Internal linking strategy

What this page covers
Internal linking strategy is the planning layer that connects related pages so visitors, Google, and AI-powered search systems can understand how a site is organized.
This hub focuses on structure, semantic overlap, cannibalization risk, content gaps, and the practical steps needed to turn research into a clear internal link model.
Use it to choose the right workflow for orphan pages, hub-and-leaf rules, programmatic SEO, large websites, growth pages, crawl depth, routing, audits, and link mapping.
What to choose
- Choose orphan page guidance if important pages exist but are not clearly connected from the rest of the site.
- Choose hub-and-leaf or mapping guidance if you need a clearer relationship between broad topic pages and their supporting pages.
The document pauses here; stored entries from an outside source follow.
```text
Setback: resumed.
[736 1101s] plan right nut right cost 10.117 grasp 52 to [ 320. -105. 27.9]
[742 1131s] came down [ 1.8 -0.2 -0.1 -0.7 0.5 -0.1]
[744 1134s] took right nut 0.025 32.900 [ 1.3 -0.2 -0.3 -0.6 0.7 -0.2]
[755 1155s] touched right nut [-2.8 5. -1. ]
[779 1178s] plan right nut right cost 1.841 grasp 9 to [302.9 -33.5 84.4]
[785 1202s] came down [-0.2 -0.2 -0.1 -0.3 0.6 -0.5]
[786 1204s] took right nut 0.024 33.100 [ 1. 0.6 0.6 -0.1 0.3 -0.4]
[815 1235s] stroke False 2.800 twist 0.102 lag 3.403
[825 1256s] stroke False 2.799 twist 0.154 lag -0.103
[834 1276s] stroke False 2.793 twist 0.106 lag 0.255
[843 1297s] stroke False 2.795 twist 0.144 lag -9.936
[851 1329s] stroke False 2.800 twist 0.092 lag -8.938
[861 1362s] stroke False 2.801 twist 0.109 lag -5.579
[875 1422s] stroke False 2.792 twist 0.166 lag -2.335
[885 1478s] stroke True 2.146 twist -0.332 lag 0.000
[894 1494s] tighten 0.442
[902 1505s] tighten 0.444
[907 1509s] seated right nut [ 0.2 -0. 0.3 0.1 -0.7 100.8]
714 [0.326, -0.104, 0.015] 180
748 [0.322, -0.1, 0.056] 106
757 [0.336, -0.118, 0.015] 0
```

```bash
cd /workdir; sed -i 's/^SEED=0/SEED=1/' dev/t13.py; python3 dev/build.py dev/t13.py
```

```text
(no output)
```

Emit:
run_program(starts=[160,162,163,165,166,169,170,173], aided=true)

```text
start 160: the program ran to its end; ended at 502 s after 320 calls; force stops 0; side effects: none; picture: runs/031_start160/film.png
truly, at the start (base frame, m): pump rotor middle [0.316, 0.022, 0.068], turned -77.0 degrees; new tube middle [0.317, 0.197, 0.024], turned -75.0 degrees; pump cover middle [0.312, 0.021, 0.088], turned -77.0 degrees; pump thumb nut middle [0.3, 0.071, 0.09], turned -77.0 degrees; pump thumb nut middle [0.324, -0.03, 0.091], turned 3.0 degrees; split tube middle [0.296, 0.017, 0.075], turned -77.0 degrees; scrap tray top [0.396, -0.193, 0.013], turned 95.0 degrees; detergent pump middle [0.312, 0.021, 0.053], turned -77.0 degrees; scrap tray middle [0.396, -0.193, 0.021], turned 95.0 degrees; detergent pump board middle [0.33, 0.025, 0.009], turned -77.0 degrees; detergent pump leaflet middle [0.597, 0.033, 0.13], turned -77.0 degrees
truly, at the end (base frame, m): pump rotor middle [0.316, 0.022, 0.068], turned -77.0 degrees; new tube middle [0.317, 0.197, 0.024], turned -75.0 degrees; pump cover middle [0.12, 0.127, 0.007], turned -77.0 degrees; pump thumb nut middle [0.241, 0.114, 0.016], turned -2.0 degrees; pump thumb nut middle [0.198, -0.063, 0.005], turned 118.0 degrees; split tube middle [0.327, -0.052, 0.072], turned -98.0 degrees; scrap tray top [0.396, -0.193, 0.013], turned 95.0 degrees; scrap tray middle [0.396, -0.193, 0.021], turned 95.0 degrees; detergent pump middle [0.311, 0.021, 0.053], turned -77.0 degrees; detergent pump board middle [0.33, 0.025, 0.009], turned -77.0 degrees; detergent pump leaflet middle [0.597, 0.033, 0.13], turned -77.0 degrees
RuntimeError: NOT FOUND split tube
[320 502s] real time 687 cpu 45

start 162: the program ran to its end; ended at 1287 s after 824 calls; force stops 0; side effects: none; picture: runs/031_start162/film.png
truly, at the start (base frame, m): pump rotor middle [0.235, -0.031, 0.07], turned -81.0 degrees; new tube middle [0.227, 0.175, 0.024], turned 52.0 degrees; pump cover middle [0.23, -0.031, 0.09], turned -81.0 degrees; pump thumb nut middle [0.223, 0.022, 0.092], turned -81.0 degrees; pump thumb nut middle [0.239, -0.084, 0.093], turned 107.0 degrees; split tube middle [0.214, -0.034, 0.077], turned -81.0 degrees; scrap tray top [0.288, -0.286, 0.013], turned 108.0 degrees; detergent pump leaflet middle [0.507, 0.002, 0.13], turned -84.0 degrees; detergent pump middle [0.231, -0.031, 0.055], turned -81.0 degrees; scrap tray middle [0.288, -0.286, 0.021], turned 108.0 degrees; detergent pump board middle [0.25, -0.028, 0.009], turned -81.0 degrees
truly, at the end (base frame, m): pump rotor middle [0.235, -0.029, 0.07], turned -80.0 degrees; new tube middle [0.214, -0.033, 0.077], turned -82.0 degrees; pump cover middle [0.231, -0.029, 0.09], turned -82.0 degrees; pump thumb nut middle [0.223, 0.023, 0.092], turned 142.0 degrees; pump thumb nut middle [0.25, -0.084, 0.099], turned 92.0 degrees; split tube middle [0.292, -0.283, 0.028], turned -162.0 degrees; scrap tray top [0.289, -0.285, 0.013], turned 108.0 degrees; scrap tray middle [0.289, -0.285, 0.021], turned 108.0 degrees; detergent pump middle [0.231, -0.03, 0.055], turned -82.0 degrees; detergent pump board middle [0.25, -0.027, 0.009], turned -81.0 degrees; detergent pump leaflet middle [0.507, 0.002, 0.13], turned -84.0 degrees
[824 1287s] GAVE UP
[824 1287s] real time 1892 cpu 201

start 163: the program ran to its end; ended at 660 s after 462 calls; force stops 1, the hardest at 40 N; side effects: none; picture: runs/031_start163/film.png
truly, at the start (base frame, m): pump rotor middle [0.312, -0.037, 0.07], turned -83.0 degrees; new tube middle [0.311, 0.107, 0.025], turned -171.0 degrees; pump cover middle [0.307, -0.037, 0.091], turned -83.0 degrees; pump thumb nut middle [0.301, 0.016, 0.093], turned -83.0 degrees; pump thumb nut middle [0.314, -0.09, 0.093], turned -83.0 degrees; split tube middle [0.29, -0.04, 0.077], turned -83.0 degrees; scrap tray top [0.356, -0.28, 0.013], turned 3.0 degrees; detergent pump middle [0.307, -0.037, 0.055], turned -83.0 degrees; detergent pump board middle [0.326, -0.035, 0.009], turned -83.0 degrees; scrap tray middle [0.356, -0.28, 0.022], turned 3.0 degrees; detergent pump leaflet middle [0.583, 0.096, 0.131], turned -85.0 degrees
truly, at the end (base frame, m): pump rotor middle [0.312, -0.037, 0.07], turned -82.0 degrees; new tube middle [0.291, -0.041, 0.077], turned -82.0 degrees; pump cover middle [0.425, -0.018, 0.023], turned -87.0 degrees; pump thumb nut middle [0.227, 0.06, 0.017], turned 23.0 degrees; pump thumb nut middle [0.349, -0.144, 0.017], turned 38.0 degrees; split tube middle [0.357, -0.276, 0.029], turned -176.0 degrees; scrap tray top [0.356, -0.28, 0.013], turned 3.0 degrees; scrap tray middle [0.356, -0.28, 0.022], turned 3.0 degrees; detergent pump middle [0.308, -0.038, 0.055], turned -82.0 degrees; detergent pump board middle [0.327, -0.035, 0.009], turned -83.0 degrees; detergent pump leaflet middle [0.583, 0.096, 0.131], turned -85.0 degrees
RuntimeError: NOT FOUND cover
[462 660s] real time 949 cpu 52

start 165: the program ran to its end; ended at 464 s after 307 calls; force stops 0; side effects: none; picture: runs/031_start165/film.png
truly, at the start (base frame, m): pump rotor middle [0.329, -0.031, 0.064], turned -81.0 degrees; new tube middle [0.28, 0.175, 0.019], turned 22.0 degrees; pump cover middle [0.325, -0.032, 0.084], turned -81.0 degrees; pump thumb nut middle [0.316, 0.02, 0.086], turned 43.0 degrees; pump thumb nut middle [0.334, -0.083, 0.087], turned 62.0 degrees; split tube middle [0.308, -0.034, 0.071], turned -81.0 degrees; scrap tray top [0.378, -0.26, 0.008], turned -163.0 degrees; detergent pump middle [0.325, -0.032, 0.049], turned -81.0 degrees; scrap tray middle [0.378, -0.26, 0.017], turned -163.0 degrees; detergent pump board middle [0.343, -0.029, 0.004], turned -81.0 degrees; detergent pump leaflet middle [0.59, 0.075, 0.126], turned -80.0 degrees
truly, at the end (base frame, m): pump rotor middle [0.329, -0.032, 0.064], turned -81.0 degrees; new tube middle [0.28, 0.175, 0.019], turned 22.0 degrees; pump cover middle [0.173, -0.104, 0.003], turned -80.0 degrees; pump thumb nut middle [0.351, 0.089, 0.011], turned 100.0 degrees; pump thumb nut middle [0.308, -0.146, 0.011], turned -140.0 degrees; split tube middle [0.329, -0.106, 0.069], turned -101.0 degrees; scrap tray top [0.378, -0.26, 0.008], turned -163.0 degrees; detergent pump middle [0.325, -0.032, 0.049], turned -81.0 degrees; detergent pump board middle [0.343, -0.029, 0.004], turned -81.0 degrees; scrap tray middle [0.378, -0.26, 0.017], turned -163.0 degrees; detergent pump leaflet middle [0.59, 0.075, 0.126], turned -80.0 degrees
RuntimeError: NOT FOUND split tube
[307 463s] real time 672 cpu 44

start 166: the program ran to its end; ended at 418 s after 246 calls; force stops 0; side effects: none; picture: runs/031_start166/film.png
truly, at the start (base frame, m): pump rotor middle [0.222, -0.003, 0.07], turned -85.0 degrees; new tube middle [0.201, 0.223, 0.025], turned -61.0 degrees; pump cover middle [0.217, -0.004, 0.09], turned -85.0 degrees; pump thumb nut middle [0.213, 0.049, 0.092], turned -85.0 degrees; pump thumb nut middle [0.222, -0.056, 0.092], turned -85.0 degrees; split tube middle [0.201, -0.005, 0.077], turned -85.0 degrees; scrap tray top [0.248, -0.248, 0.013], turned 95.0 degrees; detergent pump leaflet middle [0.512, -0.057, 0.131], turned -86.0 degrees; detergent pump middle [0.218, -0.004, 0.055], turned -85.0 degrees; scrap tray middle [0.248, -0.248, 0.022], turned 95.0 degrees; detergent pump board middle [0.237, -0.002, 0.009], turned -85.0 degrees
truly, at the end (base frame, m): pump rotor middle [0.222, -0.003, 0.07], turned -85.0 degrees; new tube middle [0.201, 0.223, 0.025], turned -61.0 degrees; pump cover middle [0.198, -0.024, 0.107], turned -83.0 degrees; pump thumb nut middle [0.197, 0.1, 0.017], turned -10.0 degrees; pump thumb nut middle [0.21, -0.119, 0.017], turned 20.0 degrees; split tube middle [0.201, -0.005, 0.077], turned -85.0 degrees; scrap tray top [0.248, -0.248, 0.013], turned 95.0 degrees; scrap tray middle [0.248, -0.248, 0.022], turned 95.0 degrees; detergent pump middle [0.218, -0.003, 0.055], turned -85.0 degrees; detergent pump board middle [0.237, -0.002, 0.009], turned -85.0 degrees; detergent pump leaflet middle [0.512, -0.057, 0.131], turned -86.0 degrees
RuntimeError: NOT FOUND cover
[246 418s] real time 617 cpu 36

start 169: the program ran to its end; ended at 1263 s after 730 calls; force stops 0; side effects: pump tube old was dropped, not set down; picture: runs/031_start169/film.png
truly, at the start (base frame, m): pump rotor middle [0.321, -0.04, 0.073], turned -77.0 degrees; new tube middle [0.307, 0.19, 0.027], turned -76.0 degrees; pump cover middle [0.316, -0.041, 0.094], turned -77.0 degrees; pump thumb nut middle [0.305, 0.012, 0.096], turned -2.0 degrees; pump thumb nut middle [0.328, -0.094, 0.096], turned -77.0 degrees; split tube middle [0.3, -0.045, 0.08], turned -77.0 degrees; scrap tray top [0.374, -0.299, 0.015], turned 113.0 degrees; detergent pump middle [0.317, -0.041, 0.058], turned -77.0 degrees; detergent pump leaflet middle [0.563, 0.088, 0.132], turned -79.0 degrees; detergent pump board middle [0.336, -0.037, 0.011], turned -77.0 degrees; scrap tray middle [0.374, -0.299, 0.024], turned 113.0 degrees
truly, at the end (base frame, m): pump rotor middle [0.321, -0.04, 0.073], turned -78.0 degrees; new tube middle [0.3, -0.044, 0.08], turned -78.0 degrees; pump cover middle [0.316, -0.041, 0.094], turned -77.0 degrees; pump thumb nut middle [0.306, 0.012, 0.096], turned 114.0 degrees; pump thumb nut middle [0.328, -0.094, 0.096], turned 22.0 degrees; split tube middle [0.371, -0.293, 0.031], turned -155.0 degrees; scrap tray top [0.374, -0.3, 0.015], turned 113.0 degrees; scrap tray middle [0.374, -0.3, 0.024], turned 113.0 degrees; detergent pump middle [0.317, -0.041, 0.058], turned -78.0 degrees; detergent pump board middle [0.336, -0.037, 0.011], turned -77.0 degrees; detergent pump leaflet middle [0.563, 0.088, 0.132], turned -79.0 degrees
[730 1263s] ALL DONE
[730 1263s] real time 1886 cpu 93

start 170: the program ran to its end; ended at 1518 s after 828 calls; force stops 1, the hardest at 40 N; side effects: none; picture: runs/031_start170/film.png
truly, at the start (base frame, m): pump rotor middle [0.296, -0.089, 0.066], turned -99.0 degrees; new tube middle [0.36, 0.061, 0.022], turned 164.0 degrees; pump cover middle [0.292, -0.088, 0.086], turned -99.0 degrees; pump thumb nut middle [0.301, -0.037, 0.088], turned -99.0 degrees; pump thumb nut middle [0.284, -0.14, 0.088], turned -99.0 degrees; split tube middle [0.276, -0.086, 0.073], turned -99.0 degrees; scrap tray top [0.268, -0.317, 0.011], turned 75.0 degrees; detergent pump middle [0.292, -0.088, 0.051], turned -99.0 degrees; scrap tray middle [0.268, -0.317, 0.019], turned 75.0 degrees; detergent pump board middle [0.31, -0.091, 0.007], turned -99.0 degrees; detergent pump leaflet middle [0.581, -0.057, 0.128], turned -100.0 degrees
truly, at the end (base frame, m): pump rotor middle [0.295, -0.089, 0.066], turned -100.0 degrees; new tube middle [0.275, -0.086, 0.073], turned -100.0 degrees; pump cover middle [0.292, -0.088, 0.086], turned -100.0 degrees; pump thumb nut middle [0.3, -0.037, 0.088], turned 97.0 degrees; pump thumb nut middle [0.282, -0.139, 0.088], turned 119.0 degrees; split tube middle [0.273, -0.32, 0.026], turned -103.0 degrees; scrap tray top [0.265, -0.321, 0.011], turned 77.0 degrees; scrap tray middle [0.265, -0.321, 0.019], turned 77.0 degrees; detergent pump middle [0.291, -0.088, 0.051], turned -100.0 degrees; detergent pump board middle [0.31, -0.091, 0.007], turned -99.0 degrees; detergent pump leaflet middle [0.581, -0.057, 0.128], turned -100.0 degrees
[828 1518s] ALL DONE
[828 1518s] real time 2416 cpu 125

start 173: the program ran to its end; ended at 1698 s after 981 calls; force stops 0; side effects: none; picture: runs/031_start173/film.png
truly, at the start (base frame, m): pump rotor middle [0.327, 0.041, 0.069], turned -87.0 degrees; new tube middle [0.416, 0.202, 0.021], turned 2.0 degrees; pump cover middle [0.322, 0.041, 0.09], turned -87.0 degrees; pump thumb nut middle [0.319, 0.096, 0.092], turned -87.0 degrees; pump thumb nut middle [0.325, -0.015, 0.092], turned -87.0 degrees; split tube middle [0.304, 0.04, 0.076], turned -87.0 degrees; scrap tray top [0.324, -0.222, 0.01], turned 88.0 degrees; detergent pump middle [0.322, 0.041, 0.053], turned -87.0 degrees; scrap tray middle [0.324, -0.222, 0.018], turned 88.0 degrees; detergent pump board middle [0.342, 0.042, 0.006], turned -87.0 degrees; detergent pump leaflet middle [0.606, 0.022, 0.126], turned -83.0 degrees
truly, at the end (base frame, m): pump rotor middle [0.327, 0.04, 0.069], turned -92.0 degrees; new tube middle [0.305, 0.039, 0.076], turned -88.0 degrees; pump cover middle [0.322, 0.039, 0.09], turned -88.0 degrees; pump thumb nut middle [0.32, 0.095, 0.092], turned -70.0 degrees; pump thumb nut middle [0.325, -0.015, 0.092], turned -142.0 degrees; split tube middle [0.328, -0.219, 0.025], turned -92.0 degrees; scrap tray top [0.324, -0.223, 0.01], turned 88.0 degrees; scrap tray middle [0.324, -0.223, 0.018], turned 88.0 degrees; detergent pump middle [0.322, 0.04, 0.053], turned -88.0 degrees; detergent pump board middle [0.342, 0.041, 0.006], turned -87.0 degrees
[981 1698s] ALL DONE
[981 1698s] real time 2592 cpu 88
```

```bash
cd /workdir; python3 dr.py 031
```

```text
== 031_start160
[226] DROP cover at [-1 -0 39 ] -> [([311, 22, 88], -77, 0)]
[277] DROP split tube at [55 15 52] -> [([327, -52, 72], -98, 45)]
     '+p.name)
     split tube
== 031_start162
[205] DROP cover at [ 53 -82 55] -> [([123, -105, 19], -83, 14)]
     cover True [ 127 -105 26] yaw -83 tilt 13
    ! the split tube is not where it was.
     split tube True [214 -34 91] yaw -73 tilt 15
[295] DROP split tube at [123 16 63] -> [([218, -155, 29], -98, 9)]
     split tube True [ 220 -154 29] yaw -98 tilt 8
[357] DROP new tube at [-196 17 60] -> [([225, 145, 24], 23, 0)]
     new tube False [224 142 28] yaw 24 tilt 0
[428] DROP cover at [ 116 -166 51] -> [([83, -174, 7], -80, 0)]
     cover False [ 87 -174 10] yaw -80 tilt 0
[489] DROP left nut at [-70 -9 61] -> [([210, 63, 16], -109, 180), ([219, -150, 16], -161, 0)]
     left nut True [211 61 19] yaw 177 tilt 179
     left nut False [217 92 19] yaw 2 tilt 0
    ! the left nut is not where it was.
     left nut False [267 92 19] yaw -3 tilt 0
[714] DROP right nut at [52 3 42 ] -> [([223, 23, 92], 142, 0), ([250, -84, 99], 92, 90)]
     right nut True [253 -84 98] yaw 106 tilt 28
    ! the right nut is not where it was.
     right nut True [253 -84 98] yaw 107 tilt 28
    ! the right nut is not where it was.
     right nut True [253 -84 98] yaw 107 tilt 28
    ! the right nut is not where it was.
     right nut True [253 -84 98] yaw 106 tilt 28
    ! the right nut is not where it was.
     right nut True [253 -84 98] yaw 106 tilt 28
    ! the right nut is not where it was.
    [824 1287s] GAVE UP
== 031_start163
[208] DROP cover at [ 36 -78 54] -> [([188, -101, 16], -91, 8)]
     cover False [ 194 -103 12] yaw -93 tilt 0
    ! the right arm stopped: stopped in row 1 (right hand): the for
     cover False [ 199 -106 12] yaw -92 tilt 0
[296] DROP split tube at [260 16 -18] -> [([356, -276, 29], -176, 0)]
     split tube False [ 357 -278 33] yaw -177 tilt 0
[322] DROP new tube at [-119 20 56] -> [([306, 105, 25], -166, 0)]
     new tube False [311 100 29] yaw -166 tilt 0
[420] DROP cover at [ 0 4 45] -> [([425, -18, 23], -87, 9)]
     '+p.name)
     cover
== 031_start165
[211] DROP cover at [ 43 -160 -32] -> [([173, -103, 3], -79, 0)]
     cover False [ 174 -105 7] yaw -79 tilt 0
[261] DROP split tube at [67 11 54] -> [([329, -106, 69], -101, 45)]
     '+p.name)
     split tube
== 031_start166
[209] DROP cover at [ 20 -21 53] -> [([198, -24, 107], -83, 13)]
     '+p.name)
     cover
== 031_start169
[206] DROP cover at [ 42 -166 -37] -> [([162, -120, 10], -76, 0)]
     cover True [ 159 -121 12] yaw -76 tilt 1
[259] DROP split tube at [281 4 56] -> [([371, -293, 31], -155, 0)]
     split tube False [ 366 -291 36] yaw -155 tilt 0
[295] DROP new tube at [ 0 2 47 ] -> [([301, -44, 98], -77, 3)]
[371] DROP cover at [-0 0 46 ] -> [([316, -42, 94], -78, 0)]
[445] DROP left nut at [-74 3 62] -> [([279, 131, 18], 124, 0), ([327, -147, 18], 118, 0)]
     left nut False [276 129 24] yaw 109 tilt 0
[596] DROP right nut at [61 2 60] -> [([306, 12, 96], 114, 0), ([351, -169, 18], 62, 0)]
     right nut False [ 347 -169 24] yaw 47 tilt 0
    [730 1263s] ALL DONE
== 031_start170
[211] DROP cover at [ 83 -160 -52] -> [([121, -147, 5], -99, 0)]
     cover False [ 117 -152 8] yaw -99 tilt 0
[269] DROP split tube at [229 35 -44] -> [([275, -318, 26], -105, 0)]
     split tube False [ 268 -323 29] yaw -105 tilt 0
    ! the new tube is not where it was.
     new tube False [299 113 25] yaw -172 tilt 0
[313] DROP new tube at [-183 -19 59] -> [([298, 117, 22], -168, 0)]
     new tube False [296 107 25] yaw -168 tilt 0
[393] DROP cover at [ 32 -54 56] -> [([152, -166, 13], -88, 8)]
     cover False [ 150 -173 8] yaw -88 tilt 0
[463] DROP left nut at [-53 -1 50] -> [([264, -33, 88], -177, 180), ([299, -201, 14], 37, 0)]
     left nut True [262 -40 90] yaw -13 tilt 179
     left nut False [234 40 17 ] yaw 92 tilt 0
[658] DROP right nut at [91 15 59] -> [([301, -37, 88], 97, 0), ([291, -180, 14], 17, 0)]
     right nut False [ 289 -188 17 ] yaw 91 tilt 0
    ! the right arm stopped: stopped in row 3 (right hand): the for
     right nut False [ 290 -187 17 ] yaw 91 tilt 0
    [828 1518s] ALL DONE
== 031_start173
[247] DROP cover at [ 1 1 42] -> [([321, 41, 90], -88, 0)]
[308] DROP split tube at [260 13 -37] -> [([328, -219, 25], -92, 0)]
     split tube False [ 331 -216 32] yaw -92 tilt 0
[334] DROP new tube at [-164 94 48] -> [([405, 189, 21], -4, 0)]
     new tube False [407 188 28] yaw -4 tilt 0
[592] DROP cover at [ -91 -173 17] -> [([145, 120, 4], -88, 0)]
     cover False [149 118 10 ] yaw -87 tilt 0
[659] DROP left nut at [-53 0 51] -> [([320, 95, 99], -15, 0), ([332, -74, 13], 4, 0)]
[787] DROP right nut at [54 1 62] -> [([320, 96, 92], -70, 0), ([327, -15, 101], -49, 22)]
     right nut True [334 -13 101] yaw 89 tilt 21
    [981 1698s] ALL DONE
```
- Choose audit, crawl depth, or large-site planning if the challenge is scale, internal competition, semantic overlap, or implementation order.
Where to go next
The pages below break internal linking strategy into focused workflows, including orphan page fixes, hub-and-leaf structures, programmatic SEO plans, and large-site approaches.
Each page supports a narrower decision, from building link maps and routing new pages to reviewing architecture, reducing crawl depth, and checking for overlap or gaps.
What matters
- A useful internal linking plan should identify semantic overlap, cannibalization risk, and missing paths before adding more links across the site.
- Strategy work is strongest when research is turned into a practical implementation model instead of being left as disconnected findings.
- Competitor-informed planning can help, but internal link decisions still need to fit the site’s own structure, page roles, and growth priorities.